Khizr Muazzam Khan (born 1950) and Ghazala Khan (born 1951) are the Pakistani American parents of United States Army Captain Humayun Khan, who was killed in 2004 during the Iraq War. The couple received international attention following a speech at the 2016 Democratic National Convention that criticized Republican presidential candidate Donald Trump.

==Biography==
Khizr Khan was born in 1950, the eldest of ten children, to poultry farming parents in Gujranwala, a city in Pakistan's Punjab Province. Ghazala is also from Punjab, born in 1951 in Faisalabad. The couple met while attending the University of the Punjab, where Ghazala studied Persian and Khizr pursued an LL.B from Punjab University Law College. Khizr passed the Punjab bar in 1974. Once married, the couple moved to Dubai in the United Arab Emirates to earn money to move to the United States. Two of their sons, Shaharyar and Humayun, were born in Dubai.

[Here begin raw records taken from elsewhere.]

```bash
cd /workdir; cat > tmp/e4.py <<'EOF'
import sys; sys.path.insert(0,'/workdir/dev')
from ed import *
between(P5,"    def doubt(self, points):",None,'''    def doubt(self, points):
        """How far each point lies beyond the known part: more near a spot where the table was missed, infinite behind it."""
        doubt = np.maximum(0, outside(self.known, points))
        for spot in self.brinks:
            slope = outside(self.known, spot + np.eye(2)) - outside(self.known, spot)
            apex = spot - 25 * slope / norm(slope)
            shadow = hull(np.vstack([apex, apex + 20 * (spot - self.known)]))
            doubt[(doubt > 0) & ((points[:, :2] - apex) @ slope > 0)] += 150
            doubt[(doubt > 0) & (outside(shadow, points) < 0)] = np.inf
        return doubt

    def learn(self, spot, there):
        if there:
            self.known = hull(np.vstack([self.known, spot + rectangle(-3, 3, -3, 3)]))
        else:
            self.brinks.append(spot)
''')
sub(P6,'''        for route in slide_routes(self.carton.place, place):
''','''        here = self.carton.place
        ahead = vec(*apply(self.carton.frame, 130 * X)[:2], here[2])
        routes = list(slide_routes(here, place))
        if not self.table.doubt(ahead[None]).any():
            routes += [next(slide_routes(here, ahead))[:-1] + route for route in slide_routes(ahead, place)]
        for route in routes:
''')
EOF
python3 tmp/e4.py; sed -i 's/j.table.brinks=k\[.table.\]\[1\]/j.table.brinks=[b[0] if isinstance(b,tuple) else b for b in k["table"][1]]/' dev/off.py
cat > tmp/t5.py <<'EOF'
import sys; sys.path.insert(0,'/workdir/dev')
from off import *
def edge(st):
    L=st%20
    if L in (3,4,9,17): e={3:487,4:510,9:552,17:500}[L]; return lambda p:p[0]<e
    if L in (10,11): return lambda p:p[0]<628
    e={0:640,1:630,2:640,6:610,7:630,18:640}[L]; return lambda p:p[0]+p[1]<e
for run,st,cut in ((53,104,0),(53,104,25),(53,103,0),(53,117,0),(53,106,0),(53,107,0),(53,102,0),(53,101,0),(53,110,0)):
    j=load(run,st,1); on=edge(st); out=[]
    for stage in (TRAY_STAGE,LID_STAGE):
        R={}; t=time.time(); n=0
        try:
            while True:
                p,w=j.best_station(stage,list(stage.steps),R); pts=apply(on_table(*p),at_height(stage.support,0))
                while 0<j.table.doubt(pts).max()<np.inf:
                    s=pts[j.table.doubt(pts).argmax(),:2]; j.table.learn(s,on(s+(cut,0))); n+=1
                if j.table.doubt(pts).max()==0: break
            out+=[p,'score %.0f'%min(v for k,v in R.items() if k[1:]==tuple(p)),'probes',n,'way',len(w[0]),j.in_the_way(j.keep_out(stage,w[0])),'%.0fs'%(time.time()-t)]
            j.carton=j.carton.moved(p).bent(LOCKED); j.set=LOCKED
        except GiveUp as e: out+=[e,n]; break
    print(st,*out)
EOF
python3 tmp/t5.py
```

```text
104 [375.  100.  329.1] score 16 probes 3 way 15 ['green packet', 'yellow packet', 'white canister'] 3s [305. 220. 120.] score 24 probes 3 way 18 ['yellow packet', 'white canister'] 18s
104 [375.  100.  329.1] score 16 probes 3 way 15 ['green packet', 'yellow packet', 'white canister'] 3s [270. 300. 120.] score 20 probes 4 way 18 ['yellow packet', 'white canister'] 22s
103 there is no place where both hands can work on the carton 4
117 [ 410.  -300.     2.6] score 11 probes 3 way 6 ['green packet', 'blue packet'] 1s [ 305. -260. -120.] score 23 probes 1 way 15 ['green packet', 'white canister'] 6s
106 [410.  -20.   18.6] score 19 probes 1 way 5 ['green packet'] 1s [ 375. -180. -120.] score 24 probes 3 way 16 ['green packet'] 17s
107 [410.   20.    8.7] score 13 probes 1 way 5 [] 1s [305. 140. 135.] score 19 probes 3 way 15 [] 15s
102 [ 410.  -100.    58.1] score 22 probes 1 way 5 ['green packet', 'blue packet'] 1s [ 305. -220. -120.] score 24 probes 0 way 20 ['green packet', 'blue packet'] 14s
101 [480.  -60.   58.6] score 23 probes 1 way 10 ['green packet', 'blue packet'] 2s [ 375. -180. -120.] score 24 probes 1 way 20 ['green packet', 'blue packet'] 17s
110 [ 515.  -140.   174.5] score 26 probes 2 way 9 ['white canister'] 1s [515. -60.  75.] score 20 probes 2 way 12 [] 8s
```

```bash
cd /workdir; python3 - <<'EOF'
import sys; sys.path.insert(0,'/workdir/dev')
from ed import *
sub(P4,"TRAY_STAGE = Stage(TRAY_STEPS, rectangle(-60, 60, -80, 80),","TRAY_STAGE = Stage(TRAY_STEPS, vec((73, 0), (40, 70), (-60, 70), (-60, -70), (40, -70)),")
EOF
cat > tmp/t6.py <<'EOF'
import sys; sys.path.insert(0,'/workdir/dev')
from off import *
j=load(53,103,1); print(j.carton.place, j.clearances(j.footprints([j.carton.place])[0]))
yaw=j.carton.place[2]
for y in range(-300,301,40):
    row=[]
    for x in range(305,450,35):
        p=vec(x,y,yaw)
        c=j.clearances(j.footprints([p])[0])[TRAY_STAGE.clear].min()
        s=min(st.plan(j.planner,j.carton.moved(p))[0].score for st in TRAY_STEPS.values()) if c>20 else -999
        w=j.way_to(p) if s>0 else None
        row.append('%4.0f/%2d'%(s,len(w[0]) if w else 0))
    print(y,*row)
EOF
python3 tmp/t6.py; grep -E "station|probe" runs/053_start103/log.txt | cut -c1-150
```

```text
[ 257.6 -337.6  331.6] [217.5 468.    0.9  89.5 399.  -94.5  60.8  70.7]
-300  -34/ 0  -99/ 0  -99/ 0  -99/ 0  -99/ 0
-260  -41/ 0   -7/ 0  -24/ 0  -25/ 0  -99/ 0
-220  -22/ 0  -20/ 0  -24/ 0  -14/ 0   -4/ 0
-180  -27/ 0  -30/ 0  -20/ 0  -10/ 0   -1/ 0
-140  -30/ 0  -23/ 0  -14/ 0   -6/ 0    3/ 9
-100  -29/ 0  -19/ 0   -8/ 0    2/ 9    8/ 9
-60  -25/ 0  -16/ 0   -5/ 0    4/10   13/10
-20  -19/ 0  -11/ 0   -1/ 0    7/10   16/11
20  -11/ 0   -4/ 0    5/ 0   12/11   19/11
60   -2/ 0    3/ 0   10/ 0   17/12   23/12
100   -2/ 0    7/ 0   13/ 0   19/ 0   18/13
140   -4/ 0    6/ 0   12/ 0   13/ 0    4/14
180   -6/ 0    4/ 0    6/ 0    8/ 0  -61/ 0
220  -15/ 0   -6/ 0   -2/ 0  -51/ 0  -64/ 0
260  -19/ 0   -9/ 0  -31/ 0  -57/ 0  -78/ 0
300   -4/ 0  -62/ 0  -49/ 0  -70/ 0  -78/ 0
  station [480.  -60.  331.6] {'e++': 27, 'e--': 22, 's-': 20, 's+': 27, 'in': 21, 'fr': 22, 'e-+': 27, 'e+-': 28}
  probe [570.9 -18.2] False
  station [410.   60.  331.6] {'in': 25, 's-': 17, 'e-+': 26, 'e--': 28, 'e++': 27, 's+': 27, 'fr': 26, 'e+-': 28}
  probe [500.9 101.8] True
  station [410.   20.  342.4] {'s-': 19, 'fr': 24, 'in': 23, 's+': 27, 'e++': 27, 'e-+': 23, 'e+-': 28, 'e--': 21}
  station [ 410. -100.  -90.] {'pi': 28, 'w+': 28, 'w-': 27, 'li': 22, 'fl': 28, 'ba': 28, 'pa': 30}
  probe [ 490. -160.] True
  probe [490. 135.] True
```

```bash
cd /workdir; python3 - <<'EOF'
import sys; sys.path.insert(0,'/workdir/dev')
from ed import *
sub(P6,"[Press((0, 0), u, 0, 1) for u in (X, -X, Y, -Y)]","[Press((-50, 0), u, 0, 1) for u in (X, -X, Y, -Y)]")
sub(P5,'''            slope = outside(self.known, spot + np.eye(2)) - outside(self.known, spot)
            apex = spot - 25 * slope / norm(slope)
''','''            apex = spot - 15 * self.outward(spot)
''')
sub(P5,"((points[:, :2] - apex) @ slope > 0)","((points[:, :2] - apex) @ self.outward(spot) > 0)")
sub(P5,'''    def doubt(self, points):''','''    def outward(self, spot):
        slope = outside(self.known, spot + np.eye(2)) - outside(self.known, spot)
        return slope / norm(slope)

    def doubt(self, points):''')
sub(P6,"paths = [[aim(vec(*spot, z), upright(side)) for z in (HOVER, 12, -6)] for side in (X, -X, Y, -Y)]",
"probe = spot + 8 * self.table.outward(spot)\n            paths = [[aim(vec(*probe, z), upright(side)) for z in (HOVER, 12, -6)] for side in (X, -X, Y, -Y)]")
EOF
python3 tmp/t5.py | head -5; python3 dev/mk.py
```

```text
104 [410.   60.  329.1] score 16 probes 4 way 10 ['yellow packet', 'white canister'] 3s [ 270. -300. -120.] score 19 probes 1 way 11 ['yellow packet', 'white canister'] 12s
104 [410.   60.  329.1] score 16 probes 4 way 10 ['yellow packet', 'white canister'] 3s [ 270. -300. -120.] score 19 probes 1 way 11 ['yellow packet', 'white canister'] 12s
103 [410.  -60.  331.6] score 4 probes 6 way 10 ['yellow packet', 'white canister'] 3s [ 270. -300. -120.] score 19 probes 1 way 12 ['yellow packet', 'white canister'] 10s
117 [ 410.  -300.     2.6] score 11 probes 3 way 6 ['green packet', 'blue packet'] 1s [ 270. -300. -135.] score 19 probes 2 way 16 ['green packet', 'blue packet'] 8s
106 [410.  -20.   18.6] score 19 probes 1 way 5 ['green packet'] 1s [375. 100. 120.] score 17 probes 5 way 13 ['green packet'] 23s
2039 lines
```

===Immigration to the United States===
The Khans moved from the UAE to the United States in 1980. Their first home in the US was in Houston, Texas, where the family stayed while Khizr earned LL.M. degrees from the University of Missouri Law School in 1982 and Harvard Law School in 1986. In 1986 they also became American citizens. Khizr, Ghazala, and their two sons then moved to Silver Spring, Maryland, where their third son, Omer, was born.

Khizr went on to work at the Washington, D.C., office of the law firm of Hogan & Hartson, one of the largest law firms in the United States, where he was employed as the firm's manager of litigation technology from 2000 to 2007.

===Death of Humayun Khan===

The Khan's middle child, Humayun, attended the University of Virginia, where he became a cadet in its Army ROTC program. Upon graduating in 2000, he was commissioned in the Army as a way to earn money for law school and because, according to Khizr, Humayun "felt that ROTC had completed him as a person, and he wanted to give back." He rose to the rank of captain and served in Iraq during the Iraq War. In 2004, at the age of 27, Humayun was killed in Baqubah, Iraq, in an explosion. He was inspecting a guard post when he saw a suspicious vehicle approaching. Ordering his subordinates to stay back, he stepped forward to engage. The car was later determined to have been carrying more than 200 pounds of explosives, and when it detonated he was killed along with the two suicide attackers. He was posthumously awarded the Bronze Star Medal and Purple Heart and is interred at Arlington National Cemetery.

===Move to Virginia===
Following Humayun's death, the Khans moved to Charlottesville, Virginia, to be closer to their other sons. Ghazala began working at a fabric store and Khizr continued his legal consulting, working in commercial law and specializing in electronic discovery. They became heavily involved with the University of Virginia ROTC program, where Humayun had been a cadet, and became known as the "mom and pop of the department".

In 2008, the Khans participated in an HBO documentary, Section 60: Arlington National Cemetery, featuring visitors to the section of Arlington National Cemetery where their son, and many other United States military personnel who died in the Iraq and Afghanistan conflicts, are buried.

==Politics==
Before 2015, the Khans had not been publicly political. In the 1980s, Khizr was a strong supporter of Ronald Reagan, but in 2015 he had a strong negative reaction to then-candidate Donald Trump's speech in favor of temporarily banning citizens of certain primarily Muslim nations from entering the country. He gave an interview on the subject to a reporter for Vocativ, published in December 2015. Many of Khizr's speeches and writings focus on United States founding documents, and in particular the Constitution. He was introduced to them as a law student in Pakistan, and found them both profound and thought-provoking. Starting in 2005, Khizr began carrying pocket constitutions with him, which he would read from and give to University of Virginia ROTC cadets.

===2016 DNC speech===

Khizr Khan speaks at the 2016 Democratic National Convention

Prior to the 2016 Democratic National Convention, Hillary Clinton's campaign reached out to the Khans about speaking at the event. The couple deliberated and eventually agreed, believing it to be what Humayun would have done, despite protests from their other sons that it would make them targets for criticism. In planning for the speech, Ghazala opted not to speak on stage, worried that she would not be able to maintain her composure if a picture of her son were with them.

On July 28, the final day of the convention, Khizr, accompanied by Ghazala, gave a speech about Humayun, during which he harshly criticized Republican nominee for president, Donald Trump. Khan took issue with several of Trump's policies, including his proposed ban on migration from a list of majority-Muslim countries. Many news outlets focused on two passages from the speech in particular:

Donald Trump, you're asking Americans to trust you with their future. Let me ask you, have you even read the United States Constitution? I will gladly lend you my copy. In this document, look for the words "liberty" and "equal protection of law."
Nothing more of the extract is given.